Adjustments to the model were initially followed by simple rigid body refinements with two domains for each leg and the domain boundary at the flexible knee joint. Further rigid body refinements after model adjustments occured with increasingly smaller domains strongly restrained by the NCS. Details of the domain boundaries and NCS restraint parameters can be found in the supplementary information.

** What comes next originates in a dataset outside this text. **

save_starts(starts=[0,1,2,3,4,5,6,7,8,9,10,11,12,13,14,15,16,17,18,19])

Subsequent refinement consisted of NCS restrained rigid body refinement alternating with NCS restrained domain B factor refinement. Final rounds of refinement, used to help minimize model bias, were achieved through simulated annealing with individual helices as rigid body groups while maintaining NCS restraints. The NCS restraints were gradually decreased through the last rounds of simulated annealing. Overall less than 2000 parameters were refined against greater than 10,000 reflections. Maps calculations for refinement steps were either with CNS 1.2 including default optimization of bulk solvent mask scaling parameters or with REFMAC with solvent scaling parameters, ionic radius and shrink equal to 2.0. This was necessary for calculation of high quality maps similar to previously determined low resolution structures (DeLaBarre and Brunger, 2003
). The 9 Å (P42
2) data was phased by molecular replacement and minimally refined with standard rigid body refinements.
Testing for model bias with decoy building
The intentional addition of helices outside but near 2Fo-Fc map density for the 7.9 Å (I4122) was used as a test for building with minimal model bias (Figure S2D). Helices placed in density weaker than 0.9 σ consistently appeared in negative density upon refinement and produced higher Rwork or Rfree values. The density, especially that of the N-termini of the clathrin light chains, represents the position of the domain relative to other domains of both CLC and CHC.

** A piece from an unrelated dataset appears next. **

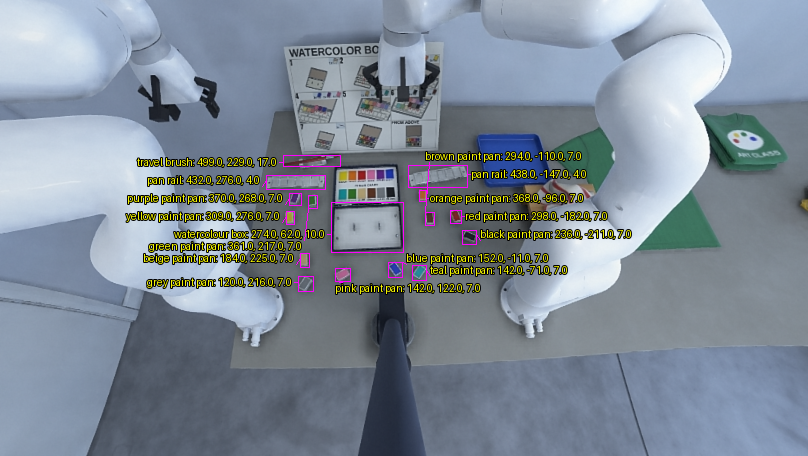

Modeling complete triskelia by combination of new crystallographic data with cryoEM data
Structural alignments between elements from the crystal structure reported here and the cryoEM structure by Fotin et al. (pdb 1XI4) were used to model full triskelia. Full legs were built by aligning the distal leg (residues 1–1130 of the cryo-EM lattice) with residues 1074–1130 from the crystal structure, which are N-terminal to the hinge point in the knee region (red arrowheads, ). Three straight legs or three bent legs were trimerized by alignment with the C-terminal part of the hub. Crystal structures and data have been deposited to the Protein Databank with codes 3LVG and 3LVH.

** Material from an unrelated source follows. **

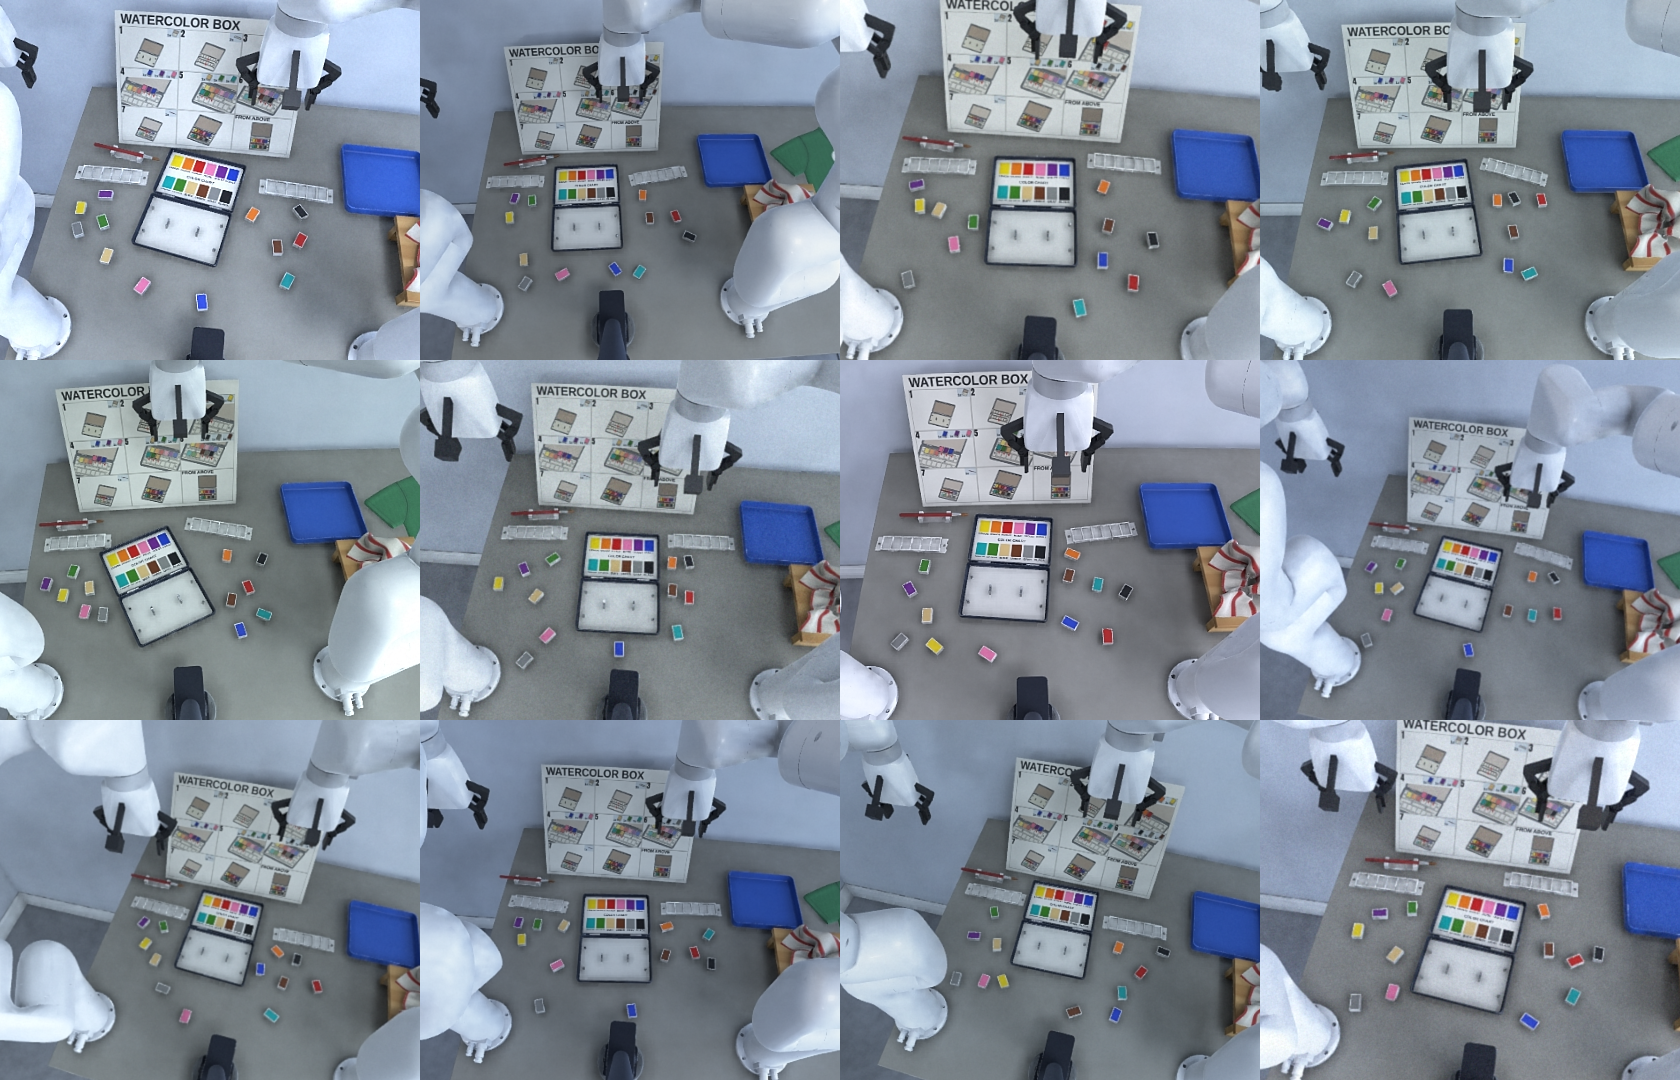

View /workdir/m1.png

Förster resonance energy transfer
FRET assays were performed by labeling a double mutant of LCb (S9C and C190S) with a mixture of Alexa 555 and Alexa 647 fluorescent dyes and measuring steady state energy transfer under assembly or disassembly conditions.
Surface plasmon resonance
For SPR analysis LCb was covalently coupled to the surface of a CM5 flow cell (Biacore) and clathrin hub was flowed over the surface. Data was collected on a Biacore T100 biosensor and processed with Scrubber (University of Utah, Center for Biomolecular Interactions).